Interest rate rises have yet to significantly slow the housing market with prices last month showing a 15.4 per cent increase on July 2005.
The monthly house price index, compiled by the Economic and Social Research Institute (ESRI) and Permanent TSB, said this rate was up on the 15.2 per cent annual growth rate recorded in June and continues a trend that has been rising since last October.
The average price of a house nationally in July was €303,274, €25,000 more than at the end of last year. In Dublin, the average home now costs €408,959. This time last year, it was just over €350,000.
Prices have continued to rise this year despite four quarter-point increases in interest rates, most recently early this month. The European Central Bank (ECB) is expected to increase rates by a further half percentage point before the end of the year.

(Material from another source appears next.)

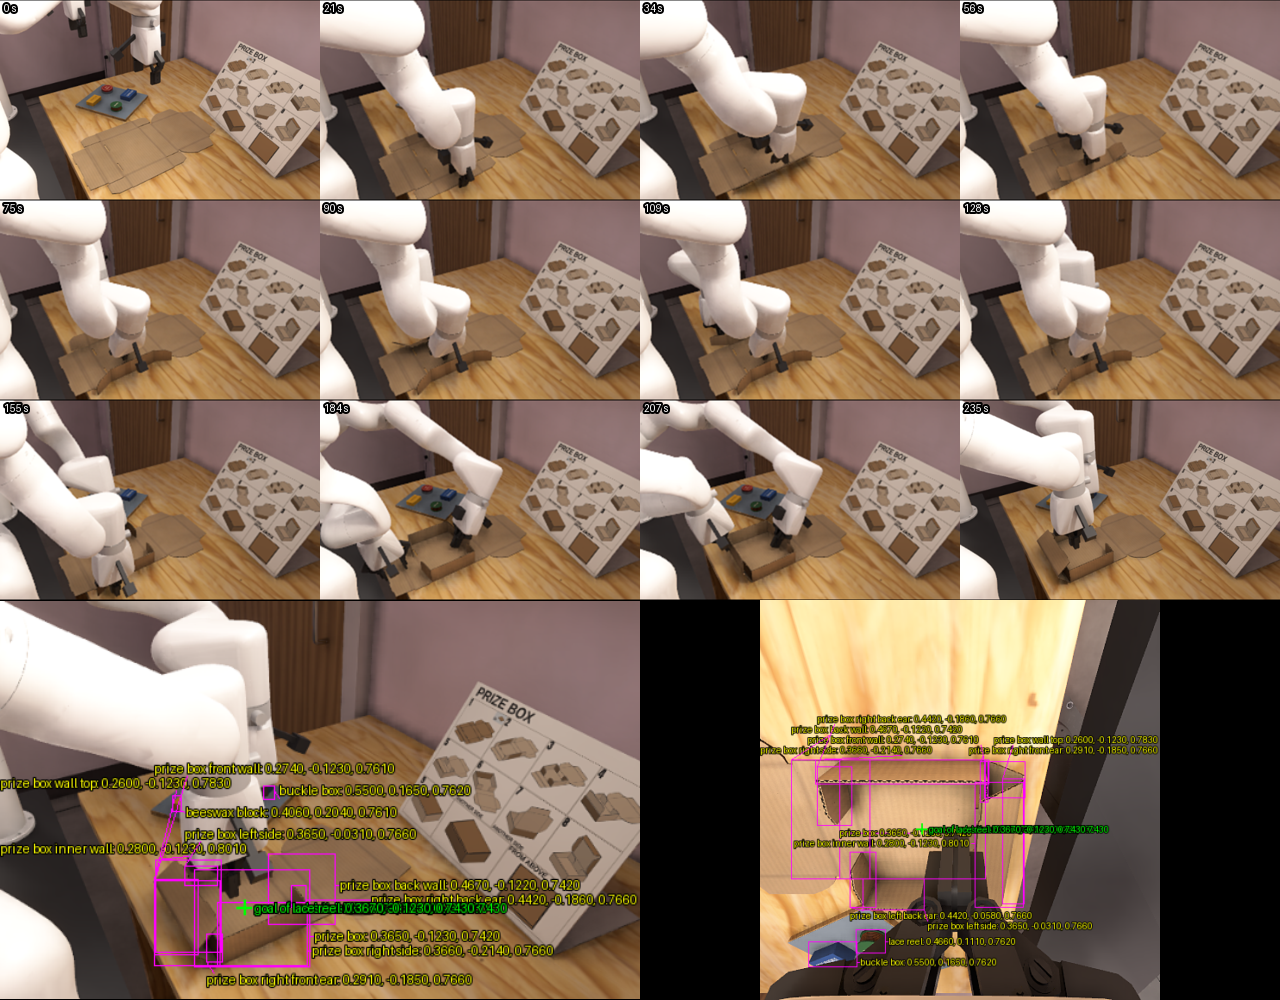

Permanent TSB pointed to the fact that the 1.1 per cent rise in prices last month was down on the monthly increases in May and June. However, the monthly rises this summer are all higher than in the same period last year and the annual rate of increase, at 15.4 per cent, is more than twice the annualised growth rate of 6.2 per cent recorded in July 2005.
Permanent TSB conceded that the rate of growth in prices so far this year of 9.1 per cent was still higher than expected.
A spokesman said the full impact of recent interest rate rises may still not be feeding through to the figures, which reflect the drawing down of mortgage loans, not their approval. "It may be a couple of months yet before the full impact of the most recent rate rises show up in the figures," he said.
Homeowners with a mortgage of €250,000 over 25 years are now paying an extra €134 in monthly repayments compared to last December, just before the ECB made its first interest rate hike in more than five years.
Property in the commuter counties of Meath, Kildare, Wicklow and Louth has seen the most dramatic rise in prices over the past year, jumping by 18.6 per cent - or more than four times faster than in the previous year.